Os hospitais têm dificuldade em respeitar os prazos máximos legais para primeiras consultas de psiquiatria. As consultas urgentes podem levar três meses a marcar, quando não devia levar mais de um mês, denuncia um relatório do Conselho Nacional de Saúde, que dá como exemplo os hospitais da Guarda e de Santa Maria, em Lisboa.
Já as crianças e jovens podem esperar até oito meses por uma primeira consulta com prioridade normal, revela o documento que é apresentado esta segunda-feira.
O estudo "Sem Mais Tempo a Perder: Saúde Mental em Portugal - Um Desafio para a Próxima Década" adverte que "se não forem alocados os necessários recursos humanos e financeiros para a concretização da prestação de cuidados de saúde mental na comunidade, esta "pode estar ameaçada".
O mesmo relatório denuncia ainda as desigualdades geográficas no acesso a cuidados de saúde mental. Por exemplo, o Algarve tem apenas um pedopsiquiatra no Serviço Nacional de Saúde.
Por outro lado, existe uma concentração de especialistas em psiquiatria, na faixa litoral entre Lisboa e Porto.
Planear recursos
O Estado deve planear os recursos humanos em saúde mental para a próxima década, eliminando as assimetrias geográficas e a escassez de profissionais, para que o Serviço Nacional de Saúde possa prestar cuidados de qualidade atempadamente, preconiza um estudo.
"O sistema de saúde ainda precisa de solucionar problemas sérios de acessibilidade e de equidade na prestação de cuidados de saúde mental", defende o estudo do Conselho Nacional de Saúde (CNS), advertindo que o Plano Nacional de Saúde Mental ainda não está plenamente implementado.
Segundo o estudo, há uma distribuição "muito assimétrica" dos recursos humanos, com escassez de pessoal em algumas regiões do país, sobretudo profissionais não-médicos, essenciais à constituição das equipas multidisciplinares em saúde mental.
Dificuldades de articulação
Alerta também para as dificuldades de articulação entre os serviços de saúde mental e os cuidados de saúde primários, que dificulta referenciação dos doentes.
Para os autores do estudo, estes constrangimentos podem estar na base do elevado consumo de psicofármacos em Portugal, uma vez que a grande maioria dos casos de depressão e ansiedade são tratados com medicamentos devido à ausência de terapia psicológica nos centros de saúde.
Em declarações à agência Lusa, o presidente do CNS, Henrique Barros, afirmou que o país partiu de "uma situação em que a doença mental era varrida para um espaço confinado, de esquecimento e de silêncio", em que "o número de profissionais era extraordinariamente exíguo".
"Esse foi o caminho que teve de ser feito, mas agora é tempo, naturalmente, de investir mais, de acelerar e de responder às necessidades que forem encontradas", defendeu.

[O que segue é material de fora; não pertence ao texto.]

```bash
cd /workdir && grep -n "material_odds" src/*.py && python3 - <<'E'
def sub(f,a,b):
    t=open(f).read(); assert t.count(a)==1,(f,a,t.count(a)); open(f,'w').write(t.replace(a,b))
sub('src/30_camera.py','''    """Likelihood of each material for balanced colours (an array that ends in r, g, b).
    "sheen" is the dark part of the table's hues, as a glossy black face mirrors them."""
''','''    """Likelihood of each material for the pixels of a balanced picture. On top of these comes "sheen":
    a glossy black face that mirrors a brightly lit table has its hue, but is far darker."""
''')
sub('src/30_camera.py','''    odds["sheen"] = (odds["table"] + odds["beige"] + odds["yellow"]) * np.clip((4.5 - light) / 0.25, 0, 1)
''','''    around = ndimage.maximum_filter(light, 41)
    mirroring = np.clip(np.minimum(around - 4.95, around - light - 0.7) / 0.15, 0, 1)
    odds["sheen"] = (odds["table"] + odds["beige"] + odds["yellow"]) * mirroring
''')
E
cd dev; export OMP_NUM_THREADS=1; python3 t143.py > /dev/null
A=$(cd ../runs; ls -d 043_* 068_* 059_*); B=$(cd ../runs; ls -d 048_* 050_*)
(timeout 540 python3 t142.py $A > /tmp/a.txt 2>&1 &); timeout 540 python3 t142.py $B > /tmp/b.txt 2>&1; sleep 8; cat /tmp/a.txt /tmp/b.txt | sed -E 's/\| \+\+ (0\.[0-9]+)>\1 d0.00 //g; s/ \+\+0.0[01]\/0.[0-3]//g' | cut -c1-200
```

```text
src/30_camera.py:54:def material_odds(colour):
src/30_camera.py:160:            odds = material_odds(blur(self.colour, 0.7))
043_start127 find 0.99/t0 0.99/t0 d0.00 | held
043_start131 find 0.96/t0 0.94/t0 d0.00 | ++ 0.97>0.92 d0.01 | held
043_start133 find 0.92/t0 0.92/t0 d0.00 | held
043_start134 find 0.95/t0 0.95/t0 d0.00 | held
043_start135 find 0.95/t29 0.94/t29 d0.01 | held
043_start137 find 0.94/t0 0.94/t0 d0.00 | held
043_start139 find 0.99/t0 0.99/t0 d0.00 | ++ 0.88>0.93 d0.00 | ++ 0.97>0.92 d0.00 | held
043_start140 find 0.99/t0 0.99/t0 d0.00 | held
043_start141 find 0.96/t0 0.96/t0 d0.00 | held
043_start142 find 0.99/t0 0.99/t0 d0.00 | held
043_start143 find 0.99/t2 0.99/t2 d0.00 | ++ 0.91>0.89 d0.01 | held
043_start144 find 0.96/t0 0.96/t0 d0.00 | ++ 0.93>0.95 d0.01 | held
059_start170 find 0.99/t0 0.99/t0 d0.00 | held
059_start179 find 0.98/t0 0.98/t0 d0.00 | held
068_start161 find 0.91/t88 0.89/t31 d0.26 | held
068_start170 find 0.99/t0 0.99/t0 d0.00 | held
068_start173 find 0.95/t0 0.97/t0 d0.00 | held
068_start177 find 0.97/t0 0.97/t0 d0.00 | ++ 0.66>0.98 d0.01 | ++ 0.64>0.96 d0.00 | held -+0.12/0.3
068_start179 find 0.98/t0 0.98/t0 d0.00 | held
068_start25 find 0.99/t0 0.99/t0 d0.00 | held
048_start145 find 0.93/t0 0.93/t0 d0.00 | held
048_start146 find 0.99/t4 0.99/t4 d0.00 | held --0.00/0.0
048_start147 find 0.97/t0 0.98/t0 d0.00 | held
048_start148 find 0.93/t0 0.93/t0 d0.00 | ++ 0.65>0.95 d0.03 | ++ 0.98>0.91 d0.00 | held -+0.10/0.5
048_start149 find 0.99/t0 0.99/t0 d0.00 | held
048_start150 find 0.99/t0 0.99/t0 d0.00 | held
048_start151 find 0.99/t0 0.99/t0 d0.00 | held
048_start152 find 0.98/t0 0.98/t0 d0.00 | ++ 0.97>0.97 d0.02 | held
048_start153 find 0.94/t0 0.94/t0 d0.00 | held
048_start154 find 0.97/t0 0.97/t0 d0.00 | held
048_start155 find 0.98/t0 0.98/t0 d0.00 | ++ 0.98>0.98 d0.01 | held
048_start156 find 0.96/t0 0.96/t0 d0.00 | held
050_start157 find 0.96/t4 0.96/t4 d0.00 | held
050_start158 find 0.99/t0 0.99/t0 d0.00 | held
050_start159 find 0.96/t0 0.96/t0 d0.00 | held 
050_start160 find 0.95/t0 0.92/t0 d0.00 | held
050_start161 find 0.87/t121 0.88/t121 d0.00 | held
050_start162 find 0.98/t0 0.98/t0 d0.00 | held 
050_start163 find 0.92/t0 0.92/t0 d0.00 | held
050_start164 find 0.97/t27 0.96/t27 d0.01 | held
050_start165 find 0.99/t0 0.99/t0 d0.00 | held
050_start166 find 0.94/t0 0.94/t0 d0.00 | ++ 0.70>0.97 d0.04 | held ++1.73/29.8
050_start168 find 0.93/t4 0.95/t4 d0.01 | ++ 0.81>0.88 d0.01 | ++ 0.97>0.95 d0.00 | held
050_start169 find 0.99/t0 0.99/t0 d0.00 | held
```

Para isso, sustentou, é preciso aumentar, por exemplo, a resposta em termos de psicólogos e terapeutas no SNS, para fazer o caminho de "sair de uma medicalização excessiva e manifestamente desadequada, mas que é a resposta mais possível e imediata, para uma resposta mais correta, mas que exige mais relação humana, mais tempo, mais contacto".
Perturbações mentais são a principal causa de incapacidade
Em Portugal, as perturbações psiquiátricas têm uma prevalência de 22,9%, colocando o país num "preocupante segundo lugar" entre os países europeus. A depressão afeta 10% dos portugueses e, em 2017, o suicídio foi responsável por 14.628 anos potenciais de vida perdidos.
Adicionalmente, a demência assume uma frequência de 20,8 por cada 1.000 habitantes, o que posiciona Portugal em 4.º lugar entre os países da OCDE.
As perturbações mentais são a principal causa de incapacidade e a terceira causa em termos de carga da doença, sendo responsáveis por cerca de um terço dos anos de vida saudáveis perdidos devido a doenças crónicas não transmissíveis.
Uma estimativa (subestimada) dos custos com a doença mental em Portugal aponta para 3,7% do Produto Interno Bruto, correspondendo a 6,6 mil milhões de euros.